If I understand correctly, you would like to know if

$$\sum_{k=0}^\infty\left(\frac i {2^{1/4}}\right)^k=\int_0^{\infty}\left(\frac i {2^{1/4}}\right)^x dx$$

Both of these expressions can be expressed in closed form and it is apparent that they are not the same, to wit,

$$\sum_{k=0}^\infty\left(\frac i {2^{1/4}}\right)^k=\frac{2+i^{3/4}}{2+\sqrt{2}}\\ \int_0^{\infty}\left(\frac i {2^{1/4}}\right)^x dx=\frac{4}{\log2-2i\pi} $$

The figure below shows the respective summand (square spiral) and integrand (round spiral). Even if the $dx$ is forced to unity, so that the integrand is indeed a square spiral, the results would still not be the same. Just think of the trapezoidal integration... the first term is cut in half.
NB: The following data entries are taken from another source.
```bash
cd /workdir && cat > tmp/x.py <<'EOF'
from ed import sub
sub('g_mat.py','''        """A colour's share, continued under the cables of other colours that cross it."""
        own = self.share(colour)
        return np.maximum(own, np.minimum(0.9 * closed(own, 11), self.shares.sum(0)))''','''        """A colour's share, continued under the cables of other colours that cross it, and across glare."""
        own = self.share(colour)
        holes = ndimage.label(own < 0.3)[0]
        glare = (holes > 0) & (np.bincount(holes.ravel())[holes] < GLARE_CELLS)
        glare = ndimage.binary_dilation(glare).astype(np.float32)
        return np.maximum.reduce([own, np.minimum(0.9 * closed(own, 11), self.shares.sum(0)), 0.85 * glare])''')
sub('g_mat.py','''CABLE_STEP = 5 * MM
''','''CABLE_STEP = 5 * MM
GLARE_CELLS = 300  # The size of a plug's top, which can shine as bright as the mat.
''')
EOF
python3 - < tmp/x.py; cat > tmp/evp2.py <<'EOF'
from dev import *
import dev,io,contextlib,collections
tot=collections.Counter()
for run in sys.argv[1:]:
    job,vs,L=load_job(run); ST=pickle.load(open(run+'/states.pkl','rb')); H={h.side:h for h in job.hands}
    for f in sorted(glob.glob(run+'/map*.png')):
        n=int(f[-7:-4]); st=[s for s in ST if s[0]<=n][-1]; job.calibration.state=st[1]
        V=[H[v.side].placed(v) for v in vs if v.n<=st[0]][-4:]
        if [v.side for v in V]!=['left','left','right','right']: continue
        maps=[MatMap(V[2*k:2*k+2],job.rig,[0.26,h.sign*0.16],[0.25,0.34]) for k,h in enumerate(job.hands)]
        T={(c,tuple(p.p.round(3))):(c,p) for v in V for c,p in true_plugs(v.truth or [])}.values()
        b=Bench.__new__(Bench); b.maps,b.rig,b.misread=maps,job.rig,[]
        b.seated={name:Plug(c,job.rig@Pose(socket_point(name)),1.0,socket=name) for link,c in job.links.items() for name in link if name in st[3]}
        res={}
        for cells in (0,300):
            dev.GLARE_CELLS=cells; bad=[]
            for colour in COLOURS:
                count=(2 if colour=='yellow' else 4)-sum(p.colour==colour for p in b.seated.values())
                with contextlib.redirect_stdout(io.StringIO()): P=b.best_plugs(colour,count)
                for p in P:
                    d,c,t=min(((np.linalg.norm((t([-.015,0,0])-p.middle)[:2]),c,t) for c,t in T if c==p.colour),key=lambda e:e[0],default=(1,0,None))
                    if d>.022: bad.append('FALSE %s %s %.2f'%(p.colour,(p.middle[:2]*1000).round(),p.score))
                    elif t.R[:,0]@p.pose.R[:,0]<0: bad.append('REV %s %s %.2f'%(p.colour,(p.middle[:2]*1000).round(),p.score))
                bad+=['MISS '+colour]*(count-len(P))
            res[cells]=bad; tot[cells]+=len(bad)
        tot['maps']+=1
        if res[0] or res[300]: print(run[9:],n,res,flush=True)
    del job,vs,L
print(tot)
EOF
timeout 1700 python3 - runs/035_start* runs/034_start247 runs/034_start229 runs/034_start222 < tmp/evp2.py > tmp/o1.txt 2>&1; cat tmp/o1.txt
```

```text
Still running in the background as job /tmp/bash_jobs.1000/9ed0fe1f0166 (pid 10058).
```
In fact, if $dx=1$ we find that $$\sum_{k=0}^\infty\left(\frac i {2^{1/4}}\right)^k=\int_0^{\infty}\left(\frac i {2^{1/4}}\right)^x dx+\frac{1}{2}$$

Answer 2

About "We can also do a geometric series for complex numbers (why?)"

For finite geometric sums we have:

$$\sum_{k=0}^n a^k =\frac{1 - a^{n+1}}{1-a}\qquad(a\ne 1).$$ And $$\sum_{k=0}^\infty a^k = \lim_{n\to\infty}\sum_{k=0}^n a^k$$ exists iff $\displaystyle\lim_{n\to\infty}a^{n+1}$ exists iff $|a|<1$.